The defendant discusses his fourth assignment but does not cite any authority in support of his contention. After carefully reading the evidence in the record, the defendant was very fortunate the jury returned a verdict of manslaughter in the first degree instead of murder, as the testimony is amply sufficient to have sustained a conviction of murder, and the court did not err in overruling defendant's demurrer to the evidence and motion for a directed verdict.
The other assignments will all be considered together, as they relate to the question of the competency or incompetency of the testimony admitted or rejected. Without going into detail, we hold that the errors complained of by the defendant are without merit.
The testimony of the witnesses shows conclusively that the defendant in this case brought on the difficulty; that he came out of the house, or out near the car where the deceased was preparing to leave, and demanded that they leave, using language that has not been incorporated in this opinion, but such language as to arouse a person to anger or to create a breach of the peace; that some few words were passed between the deceased and the defendant, and the defendant fired the shot that took the life of the deceased, and the deceased being unarmed, and having nothing in his hand, unless it was an empty whisky bottle, and being several feet from the defendant at the time he fired the shot.
There is not a word of testimony showing any mitigating circumstances, and the testimony of the defendant as to what took place prior to the difficulty, as to the difficulty had by the deceased and Ick Hatcher, is not supported or borne out by the witness Hatcher; Hatcher left the scene before the fatal trouble. If the record shows
anything, it shows the action of a man who was bent an having trouble with some one, and seemed to have selected the deceased as his prey to shoot. No justification is offered excepting the defendant's testimony, which does not bear upon its face the earmarks of truth. Immediately after the shot was fired, the defendant left the scene of the difficulty, and was arrested in Southern Texas a few months later and was brought back to Washita county for trial.

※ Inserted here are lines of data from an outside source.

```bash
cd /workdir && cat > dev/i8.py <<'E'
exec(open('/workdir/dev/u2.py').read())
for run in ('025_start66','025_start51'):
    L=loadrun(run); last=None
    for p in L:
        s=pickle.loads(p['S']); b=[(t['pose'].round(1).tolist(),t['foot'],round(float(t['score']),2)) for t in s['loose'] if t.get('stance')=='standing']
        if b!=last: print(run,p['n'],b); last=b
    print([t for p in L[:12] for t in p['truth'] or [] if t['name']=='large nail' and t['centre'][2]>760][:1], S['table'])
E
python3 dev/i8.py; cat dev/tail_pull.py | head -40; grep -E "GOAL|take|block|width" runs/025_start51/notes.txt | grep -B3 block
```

The testimony in this case shows the deceased and the defendant were slightly acquainted, knowing each other for two or three weeks; that the deceased and the defendant had been friends and were friendly when they met. The testimony in this case tends to show the defendant and the deceased had been drinking whisky the evening of the difficulty. The defendant insists that prior to this difficulty, when the deceased and Ick Hatcher were having an argument out in the yard, that the deceased had a pistol drawn, and he caught hold of it to keep the deceased from shooting Hatcher.
Hatcher's statement does not bear out the testimony of the defendant; Hatcher says he had something in his hand; Hatcher's testimony shows that he and the deceased argued there for a while and he went and asked a man who was attending the dance to take him home, and the party replied that he was going to Dill. Outside of the defendant's testimony that some of his relations had reported to him that the deceased was going to kill the defendant, there is not a word in the record to show that the deceased had any ill will against the defendant or that they had any previous difficulty.
The statement of the defendant makes it at least a case of manslaughter in the first degree, the testimony of
the state makes out a case of killing without any provocation or justifications and the defendant was indeed fortunate that the jury did not render a verdict of murder with a sentence to the electric chair. The admission of evidence objected to by the defendant, and urged by him as grounds for reversal, did not prejudice the defendant or deprive him of having a fair and impartial trial. Foreman v. State, 38 Okla. Cr. 50, 259 Pac. 176.